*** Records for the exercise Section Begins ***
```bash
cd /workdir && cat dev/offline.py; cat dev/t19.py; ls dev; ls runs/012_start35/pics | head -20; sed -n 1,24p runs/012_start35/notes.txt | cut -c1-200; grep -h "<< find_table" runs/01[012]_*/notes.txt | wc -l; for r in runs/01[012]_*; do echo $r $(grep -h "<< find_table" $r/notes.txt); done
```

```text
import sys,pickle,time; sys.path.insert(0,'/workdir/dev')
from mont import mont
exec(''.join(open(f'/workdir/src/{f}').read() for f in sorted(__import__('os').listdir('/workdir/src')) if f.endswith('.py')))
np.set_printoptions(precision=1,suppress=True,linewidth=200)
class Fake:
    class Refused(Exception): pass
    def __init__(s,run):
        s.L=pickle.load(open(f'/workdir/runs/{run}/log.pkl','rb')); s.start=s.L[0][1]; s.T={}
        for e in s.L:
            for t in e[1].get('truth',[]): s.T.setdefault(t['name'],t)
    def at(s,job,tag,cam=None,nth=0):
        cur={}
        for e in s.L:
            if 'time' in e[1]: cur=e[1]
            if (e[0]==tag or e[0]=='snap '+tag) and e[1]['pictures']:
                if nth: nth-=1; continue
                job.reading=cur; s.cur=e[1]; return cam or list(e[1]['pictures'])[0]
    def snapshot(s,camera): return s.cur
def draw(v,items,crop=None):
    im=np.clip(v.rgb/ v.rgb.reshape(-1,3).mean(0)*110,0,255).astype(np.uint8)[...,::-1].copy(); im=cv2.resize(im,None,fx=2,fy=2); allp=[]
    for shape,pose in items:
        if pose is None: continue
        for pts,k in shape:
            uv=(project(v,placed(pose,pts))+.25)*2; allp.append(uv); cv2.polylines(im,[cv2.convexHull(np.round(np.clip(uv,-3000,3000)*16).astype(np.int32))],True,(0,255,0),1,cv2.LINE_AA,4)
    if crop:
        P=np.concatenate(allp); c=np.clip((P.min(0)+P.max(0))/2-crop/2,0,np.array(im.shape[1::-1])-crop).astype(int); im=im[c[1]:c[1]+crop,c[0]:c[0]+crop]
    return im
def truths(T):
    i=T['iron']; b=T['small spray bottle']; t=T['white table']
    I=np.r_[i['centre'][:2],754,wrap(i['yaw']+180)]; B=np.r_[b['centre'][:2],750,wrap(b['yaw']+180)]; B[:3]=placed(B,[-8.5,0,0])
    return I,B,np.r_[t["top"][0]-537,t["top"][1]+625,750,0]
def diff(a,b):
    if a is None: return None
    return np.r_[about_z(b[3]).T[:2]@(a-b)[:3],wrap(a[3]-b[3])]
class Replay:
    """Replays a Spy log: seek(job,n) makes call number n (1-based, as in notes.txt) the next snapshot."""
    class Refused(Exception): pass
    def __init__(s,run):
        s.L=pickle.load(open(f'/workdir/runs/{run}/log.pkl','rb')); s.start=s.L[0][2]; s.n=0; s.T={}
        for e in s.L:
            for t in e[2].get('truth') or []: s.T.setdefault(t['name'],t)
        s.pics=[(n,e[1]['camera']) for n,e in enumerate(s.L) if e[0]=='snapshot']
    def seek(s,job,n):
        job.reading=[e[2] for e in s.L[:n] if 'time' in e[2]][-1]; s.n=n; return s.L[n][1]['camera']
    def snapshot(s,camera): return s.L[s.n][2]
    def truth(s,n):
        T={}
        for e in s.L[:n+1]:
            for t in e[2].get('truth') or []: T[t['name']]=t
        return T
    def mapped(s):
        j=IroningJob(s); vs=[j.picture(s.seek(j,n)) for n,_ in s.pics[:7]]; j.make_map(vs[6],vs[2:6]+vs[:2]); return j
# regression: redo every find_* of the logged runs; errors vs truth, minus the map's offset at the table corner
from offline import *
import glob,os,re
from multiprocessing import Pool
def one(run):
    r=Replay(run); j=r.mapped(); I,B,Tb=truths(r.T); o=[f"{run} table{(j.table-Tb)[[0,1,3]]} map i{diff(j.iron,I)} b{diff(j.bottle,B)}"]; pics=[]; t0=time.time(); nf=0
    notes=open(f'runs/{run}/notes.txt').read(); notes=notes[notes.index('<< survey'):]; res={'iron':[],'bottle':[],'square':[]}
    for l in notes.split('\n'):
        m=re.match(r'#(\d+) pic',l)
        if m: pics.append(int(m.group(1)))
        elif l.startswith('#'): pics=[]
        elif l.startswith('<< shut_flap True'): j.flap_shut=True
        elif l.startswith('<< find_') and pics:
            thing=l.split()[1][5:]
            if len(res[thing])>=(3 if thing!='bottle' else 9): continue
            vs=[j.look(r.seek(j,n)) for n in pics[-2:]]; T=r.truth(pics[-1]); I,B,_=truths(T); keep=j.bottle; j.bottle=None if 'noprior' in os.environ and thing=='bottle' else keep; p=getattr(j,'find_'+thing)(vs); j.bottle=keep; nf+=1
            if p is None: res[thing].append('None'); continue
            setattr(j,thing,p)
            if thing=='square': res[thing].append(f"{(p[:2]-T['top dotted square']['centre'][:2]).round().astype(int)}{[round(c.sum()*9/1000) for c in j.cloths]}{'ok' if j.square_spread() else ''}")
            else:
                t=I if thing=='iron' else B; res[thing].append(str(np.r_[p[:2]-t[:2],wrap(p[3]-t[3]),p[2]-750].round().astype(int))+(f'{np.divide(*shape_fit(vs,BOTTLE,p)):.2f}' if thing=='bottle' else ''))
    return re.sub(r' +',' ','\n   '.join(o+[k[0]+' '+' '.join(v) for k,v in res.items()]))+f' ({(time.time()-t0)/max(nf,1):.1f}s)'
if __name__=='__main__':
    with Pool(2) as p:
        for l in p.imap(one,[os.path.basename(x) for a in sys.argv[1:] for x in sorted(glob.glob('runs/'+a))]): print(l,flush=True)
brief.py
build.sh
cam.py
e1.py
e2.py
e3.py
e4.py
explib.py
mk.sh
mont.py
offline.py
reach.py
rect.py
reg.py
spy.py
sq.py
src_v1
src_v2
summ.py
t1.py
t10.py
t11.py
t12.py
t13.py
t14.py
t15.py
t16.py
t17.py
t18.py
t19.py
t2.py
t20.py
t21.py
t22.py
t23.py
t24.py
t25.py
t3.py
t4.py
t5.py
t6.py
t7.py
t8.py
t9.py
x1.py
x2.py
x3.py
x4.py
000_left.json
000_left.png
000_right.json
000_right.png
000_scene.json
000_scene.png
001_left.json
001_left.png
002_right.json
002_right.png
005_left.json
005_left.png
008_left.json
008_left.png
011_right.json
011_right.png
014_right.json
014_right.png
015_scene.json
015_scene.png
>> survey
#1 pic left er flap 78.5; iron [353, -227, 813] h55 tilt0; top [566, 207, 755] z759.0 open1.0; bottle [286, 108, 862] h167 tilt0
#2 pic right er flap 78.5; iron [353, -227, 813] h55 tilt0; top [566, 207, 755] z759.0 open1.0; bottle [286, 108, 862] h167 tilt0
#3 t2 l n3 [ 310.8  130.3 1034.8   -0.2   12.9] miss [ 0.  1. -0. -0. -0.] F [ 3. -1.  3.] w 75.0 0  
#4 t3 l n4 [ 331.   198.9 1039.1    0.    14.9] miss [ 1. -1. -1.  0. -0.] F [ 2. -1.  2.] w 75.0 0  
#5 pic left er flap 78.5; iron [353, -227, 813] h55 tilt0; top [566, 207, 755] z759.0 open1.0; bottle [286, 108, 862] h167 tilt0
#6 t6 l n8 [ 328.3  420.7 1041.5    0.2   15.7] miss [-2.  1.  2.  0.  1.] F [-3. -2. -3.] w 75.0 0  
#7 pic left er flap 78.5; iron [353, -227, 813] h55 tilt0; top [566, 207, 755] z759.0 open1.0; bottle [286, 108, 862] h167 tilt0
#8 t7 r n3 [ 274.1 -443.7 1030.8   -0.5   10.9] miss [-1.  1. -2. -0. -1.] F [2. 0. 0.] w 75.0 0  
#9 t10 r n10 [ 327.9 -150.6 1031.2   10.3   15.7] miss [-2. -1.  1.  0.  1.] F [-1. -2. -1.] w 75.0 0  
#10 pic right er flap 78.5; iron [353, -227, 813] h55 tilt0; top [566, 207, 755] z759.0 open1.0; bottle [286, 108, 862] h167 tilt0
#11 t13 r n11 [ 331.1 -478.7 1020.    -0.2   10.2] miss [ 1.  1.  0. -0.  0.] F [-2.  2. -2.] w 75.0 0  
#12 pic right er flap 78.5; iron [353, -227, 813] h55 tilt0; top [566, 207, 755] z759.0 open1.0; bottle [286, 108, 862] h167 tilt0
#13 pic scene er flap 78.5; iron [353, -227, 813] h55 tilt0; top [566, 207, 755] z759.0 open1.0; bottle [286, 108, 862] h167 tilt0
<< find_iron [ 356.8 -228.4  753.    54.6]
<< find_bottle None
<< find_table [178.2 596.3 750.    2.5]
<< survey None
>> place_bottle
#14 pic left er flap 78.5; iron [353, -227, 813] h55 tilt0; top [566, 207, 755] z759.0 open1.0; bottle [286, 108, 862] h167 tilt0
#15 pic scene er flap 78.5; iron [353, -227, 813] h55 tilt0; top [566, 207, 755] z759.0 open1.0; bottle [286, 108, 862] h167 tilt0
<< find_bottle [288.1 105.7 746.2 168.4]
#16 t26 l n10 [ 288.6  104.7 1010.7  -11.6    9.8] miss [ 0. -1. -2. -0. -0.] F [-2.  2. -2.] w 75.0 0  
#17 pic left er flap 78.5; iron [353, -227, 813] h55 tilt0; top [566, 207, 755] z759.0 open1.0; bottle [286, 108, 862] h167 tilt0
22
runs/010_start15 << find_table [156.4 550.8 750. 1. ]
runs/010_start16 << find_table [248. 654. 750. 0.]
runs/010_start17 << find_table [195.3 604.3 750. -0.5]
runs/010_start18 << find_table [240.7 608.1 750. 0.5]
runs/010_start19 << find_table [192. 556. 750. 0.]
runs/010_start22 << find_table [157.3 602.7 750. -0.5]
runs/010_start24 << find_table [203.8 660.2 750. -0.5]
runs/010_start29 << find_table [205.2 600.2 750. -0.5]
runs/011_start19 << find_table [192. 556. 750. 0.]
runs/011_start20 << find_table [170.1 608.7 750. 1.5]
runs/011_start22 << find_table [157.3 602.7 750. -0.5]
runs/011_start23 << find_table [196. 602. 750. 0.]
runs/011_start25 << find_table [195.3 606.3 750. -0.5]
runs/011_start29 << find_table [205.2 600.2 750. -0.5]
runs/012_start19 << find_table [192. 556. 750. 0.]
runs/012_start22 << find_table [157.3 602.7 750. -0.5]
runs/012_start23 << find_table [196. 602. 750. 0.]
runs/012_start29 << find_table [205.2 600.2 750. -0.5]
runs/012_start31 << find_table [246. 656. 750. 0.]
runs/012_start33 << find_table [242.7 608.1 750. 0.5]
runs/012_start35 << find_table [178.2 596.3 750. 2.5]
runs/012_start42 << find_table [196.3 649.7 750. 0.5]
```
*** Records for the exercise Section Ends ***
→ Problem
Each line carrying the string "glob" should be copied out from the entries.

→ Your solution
import glob,os,re
        for l in p.imap(one,[os.path.basename(x) for a in sys.argv[1:] for x in sorted(glob.glob('runs/'+a))]): print(l,flush=True)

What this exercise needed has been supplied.